HI HEUTE: Fachmarktzentren gehören zu den Immobilien, die Sie aktuell besonders im Blick haben. Ist das richtig? 

Nicholas Brinckmann: Ja,ganz konkretwollen wir 2019, auf der Grundlage unseres erfolgreichen Track Records in Laatzen bei Hannover, den Bereich Repositionierung von Fachmarktzentren forcieren. Wir haben das nötige hausinterne Know-How aufgebaut und sehen ein attraktives Risiko-Rendite-Profil in dieser Nische. Hier gilt die übliche A-B-C-D-Logik nicht, vielmehr geht es um Einzugsgebiete und Verkehrsanbindungen. Potenzial sehen wir daher sowohl im klassischen ländlichen Raum als auch in Speckgürteln und Stadtrandlagen.“ 

 

Dennis Anderson: Die strategische Repositionierung eines Fachmarktzentrums ist eine ganzheitliche Aufgabe, die spezifische Kompetenz erfordert. So können einerseits bauliche Maßnahmen notwendig sein – wobei dies unserer Erfahrung nach zumeist nur einen Randaspekt darstellt. Wichtiger ist die Standort- und Zielgruppenanalyse des Einzugsgebiets und darauf basierend die Gewinnung des für das Objekt idealen Mietermixes. Nicht überall bietet sich ein Biosupermarkt an, und auch der klassische Discounter ist nicht immer der beste Ankermieter.“

HI HEUTE: Nicht alle Fachmarkzentren sind aber wirklich interessant für Sie, oder?

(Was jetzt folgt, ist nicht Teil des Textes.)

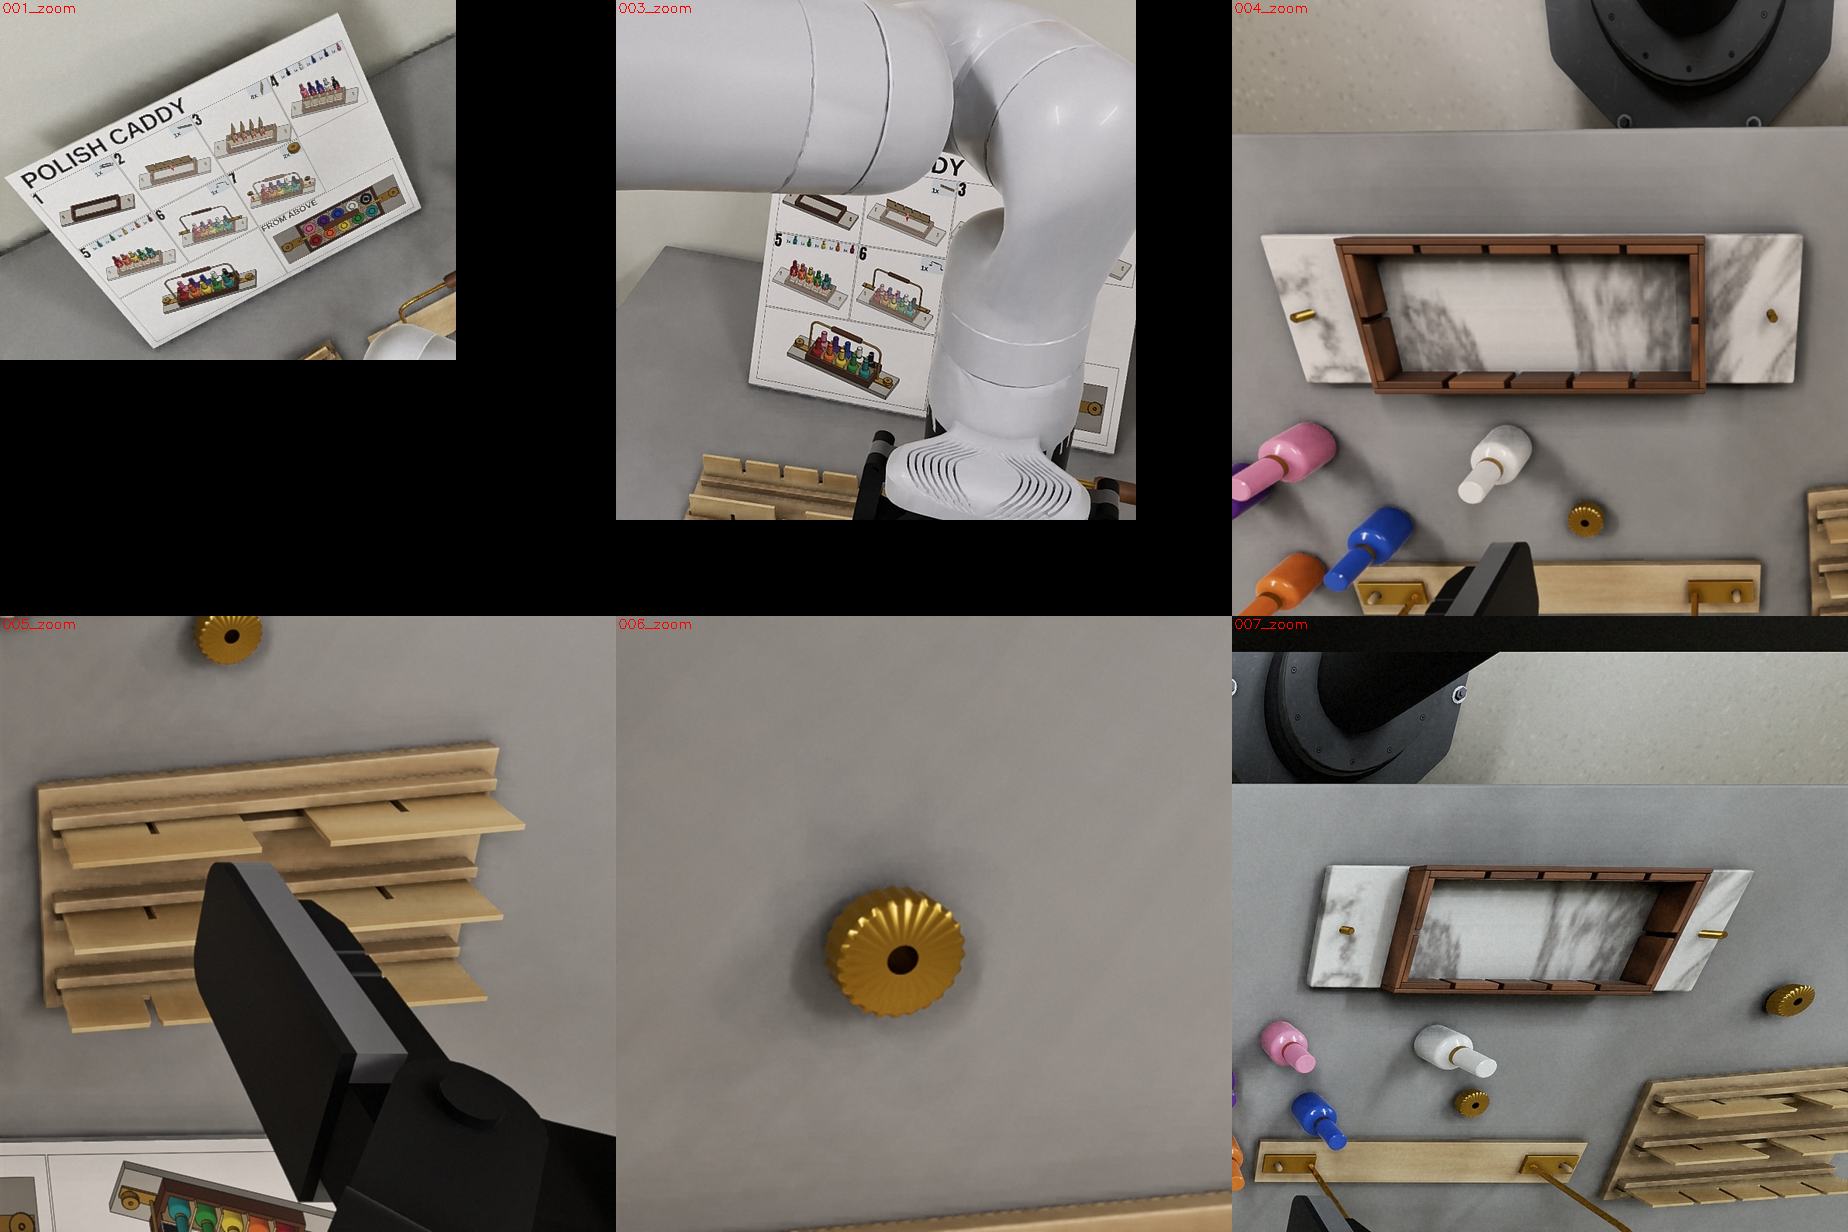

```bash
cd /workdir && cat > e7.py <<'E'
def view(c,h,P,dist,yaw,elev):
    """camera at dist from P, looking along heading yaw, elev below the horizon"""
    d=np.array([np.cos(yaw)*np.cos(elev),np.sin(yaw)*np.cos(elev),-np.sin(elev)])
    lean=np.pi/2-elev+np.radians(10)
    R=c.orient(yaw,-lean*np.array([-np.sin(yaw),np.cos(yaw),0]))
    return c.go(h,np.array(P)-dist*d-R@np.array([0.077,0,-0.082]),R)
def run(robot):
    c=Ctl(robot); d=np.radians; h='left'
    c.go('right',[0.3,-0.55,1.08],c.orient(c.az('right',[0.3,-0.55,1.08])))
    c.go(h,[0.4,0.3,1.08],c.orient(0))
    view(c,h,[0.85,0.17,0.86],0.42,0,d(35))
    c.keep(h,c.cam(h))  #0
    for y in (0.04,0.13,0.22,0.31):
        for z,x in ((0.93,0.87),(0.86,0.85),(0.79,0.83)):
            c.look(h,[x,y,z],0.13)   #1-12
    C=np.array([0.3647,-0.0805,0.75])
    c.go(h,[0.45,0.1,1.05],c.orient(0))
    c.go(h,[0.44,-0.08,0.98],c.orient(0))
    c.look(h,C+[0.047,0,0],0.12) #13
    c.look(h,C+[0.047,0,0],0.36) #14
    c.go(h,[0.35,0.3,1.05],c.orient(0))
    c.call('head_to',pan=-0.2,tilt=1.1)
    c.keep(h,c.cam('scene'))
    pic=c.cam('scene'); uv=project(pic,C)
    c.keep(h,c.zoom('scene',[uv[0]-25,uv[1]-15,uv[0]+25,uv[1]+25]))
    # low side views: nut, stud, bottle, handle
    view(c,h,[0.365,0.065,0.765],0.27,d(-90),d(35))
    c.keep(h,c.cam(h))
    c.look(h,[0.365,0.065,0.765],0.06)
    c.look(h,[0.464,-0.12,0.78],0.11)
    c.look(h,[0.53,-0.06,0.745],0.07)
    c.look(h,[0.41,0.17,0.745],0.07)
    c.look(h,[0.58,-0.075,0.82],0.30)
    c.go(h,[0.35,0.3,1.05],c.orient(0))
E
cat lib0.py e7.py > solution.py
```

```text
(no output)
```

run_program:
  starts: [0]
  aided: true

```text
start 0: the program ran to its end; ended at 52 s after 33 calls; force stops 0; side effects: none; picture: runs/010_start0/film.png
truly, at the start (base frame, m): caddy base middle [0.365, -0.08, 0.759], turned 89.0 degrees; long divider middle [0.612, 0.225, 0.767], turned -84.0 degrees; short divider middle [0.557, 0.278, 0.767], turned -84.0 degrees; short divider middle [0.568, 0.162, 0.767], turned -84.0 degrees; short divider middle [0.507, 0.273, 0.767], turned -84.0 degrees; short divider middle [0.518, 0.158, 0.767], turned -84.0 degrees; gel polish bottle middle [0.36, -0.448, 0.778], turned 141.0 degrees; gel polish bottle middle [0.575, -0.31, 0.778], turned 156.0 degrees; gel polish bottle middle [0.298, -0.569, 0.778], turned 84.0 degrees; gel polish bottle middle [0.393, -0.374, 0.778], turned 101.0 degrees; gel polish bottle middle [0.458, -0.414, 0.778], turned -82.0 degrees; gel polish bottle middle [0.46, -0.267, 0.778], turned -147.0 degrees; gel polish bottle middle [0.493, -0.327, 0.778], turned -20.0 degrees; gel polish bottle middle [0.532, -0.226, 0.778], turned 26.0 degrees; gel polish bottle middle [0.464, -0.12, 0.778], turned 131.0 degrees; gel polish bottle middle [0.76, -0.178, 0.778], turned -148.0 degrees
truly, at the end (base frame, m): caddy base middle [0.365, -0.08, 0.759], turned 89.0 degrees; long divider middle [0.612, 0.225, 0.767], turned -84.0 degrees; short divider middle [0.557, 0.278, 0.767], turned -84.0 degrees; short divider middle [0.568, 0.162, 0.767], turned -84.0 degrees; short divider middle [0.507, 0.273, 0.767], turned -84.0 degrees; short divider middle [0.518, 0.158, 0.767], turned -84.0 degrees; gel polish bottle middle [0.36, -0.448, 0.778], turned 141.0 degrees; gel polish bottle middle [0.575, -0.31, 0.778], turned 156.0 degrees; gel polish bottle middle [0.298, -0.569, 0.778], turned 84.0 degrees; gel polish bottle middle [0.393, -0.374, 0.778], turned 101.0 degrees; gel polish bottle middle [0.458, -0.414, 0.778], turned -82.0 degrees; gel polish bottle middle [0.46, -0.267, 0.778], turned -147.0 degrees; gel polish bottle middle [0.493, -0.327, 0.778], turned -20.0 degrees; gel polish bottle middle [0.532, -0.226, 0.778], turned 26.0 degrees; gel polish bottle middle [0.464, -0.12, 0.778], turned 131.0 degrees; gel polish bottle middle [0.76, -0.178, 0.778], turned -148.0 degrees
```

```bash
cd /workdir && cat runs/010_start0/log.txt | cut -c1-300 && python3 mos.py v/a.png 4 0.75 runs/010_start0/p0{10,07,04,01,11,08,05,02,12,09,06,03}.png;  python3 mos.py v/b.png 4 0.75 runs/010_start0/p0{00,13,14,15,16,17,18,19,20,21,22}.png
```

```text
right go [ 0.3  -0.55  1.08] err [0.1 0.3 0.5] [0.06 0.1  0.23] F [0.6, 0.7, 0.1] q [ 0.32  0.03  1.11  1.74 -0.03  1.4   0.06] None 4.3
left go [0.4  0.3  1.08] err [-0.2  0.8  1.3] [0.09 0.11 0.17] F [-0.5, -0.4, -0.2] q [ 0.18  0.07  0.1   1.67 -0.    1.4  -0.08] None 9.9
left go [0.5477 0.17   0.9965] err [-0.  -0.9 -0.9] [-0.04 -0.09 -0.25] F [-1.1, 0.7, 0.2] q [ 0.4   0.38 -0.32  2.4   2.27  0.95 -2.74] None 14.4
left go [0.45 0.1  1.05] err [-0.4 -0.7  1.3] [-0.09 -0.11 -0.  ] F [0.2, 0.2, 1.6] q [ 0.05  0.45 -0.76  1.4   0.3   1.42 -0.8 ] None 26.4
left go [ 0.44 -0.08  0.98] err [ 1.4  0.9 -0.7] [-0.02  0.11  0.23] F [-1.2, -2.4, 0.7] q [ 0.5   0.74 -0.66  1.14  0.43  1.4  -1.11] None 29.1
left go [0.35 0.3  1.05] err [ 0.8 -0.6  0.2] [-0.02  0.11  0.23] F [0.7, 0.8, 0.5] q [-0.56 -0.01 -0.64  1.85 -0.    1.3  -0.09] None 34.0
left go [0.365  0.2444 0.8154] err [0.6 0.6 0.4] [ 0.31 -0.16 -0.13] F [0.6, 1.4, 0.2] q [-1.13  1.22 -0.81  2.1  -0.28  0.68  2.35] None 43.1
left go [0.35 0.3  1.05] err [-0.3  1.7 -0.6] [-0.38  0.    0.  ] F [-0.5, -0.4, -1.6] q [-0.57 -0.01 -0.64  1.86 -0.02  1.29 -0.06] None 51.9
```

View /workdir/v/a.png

Nicholas Brinckmann: Man muss in der Tat auch hier sehr genau hinsehen. Denn auch in dieser Nische steigen die Ankaufsfaktoren merklich. Daher setzen wir gezielt auf Repositionierungsobjekte, wo sich durch Expertise im Asset Management deutliche Wertsteigerungen erzielen lassen. Die Mehrzahl der uns angebotenen Objekte entspricht nicht unseren Kriterien. Daher braucht es optimalen Marktzugang und über lange Jahre aufgebaute Netzwerke vor Ort.

Dennis Anderson: Letztlich basiert eine Investment-Entscheidung immer auf der Frage, ob ein Geschäftsmodell tragfähig ist – und Fachmarktzentren funktionieren schlichtweg. Die Menschen schätzen dieses Konzept der Nahversorgung als One-Stop-Shop und der Ankermieter sorgt für nachhaltige Umsätze auch bei den weiteren Einzelhändlern. Dabei ist uns allerdings eine gute öffentliche Nahverkehrsanbindung wichtig, da der Trend weg vom eigenen (Zweit-)Auto nicht wegzudiskutieren ist.